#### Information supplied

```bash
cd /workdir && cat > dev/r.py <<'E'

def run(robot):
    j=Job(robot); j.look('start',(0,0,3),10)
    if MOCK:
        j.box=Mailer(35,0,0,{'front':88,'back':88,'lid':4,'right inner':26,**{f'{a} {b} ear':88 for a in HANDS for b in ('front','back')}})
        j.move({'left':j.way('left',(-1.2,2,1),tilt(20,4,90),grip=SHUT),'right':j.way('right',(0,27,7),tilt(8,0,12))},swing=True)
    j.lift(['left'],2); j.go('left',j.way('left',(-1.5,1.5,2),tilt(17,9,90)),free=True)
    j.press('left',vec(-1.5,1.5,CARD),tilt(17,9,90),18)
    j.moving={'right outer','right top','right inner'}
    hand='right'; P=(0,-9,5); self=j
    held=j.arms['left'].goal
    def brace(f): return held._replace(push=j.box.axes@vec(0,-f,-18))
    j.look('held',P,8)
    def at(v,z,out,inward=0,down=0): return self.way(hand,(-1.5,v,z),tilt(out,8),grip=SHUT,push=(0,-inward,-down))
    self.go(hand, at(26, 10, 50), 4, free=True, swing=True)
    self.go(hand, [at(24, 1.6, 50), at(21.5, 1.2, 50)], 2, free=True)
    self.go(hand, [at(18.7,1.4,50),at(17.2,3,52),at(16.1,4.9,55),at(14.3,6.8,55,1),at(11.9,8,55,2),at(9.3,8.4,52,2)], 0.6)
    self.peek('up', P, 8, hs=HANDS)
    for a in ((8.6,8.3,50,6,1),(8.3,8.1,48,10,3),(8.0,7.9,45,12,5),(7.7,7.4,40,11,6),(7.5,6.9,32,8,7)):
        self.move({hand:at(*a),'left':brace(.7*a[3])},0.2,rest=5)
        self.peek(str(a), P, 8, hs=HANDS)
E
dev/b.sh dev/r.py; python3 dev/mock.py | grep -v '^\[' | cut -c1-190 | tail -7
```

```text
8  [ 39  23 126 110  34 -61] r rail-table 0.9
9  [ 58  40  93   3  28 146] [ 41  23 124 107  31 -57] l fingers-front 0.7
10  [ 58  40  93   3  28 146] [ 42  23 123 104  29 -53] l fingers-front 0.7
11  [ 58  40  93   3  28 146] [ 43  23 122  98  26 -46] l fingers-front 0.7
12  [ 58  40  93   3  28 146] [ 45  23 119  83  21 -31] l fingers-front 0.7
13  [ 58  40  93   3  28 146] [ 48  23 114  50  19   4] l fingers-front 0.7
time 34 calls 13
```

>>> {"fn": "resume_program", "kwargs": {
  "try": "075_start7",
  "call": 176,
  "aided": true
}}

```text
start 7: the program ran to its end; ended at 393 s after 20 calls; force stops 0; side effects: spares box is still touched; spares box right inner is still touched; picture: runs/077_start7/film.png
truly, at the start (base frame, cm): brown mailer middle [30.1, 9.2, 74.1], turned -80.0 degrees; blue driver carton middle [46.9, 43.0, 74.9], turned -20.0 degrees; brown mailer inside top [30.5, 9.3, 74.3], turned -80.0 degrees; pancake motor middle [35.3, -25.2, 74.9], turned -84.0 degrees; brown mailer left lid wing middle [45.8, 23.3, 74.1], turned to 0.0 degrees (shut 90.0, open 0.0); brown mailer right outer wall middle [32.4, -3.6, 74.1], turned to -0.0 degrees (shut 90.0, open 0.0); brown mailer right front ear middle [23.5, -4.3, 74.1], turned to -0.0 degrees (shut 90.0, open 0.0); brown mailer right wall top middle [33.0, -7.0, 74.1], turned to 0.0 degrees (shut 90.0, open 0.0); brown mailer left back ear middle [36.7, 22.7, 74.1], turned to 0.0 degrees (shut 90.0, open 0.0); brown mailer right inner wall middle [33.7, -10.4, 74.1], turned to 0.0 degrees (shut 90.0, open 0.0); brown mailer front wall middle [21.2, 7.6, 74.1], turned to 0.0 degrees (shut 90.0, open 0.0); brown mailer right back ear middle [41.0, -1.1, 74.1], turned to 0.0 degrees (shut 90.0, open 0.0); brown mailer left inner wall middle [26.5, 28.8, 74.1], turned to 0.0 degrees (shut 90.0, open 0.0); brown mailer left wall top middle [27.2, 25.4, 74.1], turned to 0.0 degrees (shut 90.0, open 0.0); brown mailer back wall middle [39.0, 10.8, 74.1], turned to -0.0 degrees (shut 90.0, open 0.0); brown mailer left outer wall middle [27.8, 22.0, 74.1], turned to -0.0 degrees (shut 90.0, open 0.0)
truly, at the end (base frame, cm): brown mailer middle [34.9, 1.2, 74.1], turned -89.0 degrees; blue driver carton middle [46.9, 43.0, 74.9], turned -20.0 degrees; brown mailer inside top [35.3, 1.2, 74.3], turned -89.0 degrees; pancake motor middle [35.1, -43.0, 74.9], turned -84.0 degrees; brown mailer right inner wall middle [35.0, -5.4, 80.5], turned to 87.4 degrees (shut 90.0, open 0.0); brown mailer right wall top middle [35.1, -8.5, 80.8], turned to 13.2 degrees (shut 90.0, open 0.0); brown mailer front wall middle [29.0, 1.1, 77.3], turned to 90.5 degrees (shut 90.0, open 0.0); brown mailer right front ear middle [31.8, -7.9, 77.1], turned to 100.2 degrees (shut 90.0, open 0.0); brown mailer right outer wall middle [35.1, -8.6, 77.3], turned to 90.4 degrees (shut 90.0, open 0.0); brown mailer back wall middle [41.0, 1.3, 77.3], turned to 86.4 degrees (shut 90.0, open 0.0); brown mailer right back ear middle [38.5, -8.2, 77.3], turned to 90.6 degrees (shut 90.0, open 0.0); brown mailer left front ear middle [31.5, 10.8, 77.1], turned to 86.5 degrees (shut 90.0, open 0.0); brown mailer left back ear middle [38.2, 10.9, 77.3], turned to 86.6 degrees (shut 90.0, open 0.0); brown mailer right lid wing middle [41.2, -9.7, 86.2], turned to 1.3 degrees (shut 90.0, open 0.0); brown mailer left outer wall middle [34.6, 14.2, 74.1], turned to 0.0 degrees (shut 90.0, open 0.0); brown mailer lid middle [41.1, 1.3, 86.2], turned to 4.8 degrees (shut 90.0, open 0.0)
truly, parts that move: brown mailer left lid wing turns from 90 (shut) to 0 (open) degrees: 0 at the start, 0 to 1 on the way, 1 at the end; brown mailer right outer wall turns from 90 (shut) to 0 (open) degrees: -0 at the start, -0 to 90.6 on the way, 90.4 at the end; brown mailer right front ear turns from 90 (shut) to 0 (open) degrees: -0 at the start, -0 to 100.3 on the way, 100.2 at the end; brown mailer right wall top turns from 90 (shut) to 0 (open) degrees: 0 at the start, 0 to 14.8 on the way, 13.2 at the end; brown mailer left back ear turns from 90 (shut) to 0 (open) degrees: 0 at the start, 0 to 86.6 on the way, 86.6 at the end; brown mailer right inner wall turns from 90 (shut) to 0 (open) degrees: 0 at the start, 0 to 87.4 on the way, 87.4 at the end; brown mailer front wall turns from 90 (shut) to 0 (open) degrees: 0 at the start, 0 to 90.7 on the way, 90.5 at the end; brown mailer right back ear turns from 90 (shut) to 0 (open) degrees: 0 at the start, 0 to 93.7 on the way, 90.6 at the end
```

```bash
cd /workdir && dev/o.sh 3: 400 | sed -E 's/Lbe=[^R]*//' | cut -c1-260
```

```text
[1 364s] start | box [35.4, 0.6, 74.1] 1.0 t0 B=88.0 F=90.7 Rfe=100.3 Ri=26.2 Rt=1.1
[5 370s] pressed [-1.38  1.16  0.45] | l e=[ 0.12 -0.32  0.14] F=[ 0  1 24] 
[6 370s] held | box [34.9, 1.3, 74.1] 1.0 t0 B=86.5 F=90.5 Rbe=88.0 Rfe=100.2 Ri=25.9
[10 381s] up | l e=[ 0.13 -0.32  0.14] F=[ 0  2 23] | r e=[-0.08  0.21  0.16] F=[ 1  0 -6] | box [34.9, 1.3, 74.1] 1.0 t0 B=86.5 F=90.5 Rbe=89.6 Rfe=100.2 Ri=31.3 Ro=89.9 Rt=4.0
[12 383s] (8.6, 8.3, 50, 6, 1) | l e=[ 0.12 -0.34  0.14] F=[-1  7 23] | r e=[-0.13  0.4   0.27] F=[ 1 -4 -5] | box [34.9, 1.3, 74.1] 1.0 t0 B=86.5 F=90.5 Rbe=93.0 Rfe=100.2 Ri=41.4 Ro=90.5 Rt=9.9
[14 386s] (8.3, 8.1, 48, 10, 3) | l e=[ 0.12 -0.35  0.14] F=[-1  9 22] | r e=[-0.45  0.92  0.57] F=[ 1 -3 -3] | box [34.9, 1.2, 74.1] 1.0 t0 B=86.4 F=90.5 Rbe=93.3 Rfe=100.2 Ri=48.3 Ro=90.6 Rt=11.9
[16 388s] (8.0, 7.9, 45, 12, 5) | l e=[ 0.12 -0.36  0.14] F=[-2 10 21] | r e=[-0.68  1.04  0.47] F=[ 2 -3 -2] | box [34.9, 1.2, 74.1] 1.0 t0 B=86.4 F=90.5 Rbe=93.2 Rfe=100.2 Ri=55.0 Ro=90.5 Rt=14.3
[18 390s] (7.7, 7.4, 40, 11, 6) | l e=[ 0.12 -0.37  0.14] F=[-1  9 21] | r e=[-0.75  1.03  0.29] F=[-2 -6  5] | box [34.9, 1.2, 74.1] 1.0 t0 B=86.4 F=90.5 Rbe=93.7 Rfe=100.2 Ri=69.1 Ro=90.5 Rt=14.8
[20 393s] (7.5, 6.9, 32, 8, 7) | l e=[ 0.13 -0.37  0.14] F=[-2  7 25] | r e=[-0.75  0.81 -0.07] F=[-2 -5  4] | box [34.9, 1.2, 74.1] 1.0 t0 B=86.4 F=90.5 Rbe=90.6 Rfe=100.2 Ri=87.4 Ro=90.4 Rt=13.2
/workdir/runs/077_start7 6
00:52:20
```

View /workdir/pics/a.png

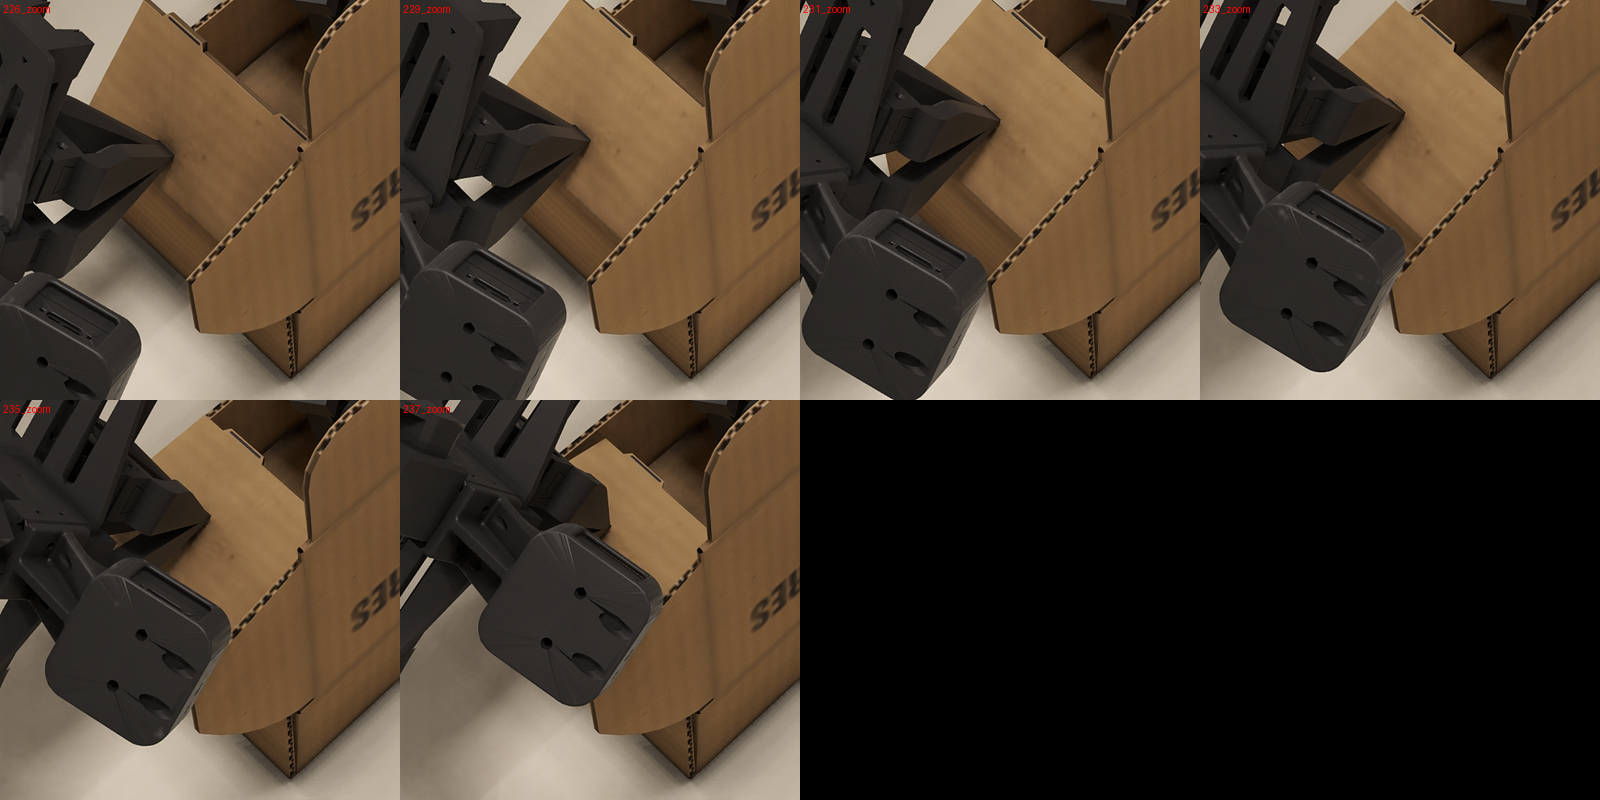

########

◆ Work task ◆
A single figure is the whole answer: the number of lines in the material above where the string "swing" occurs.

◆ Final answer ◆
2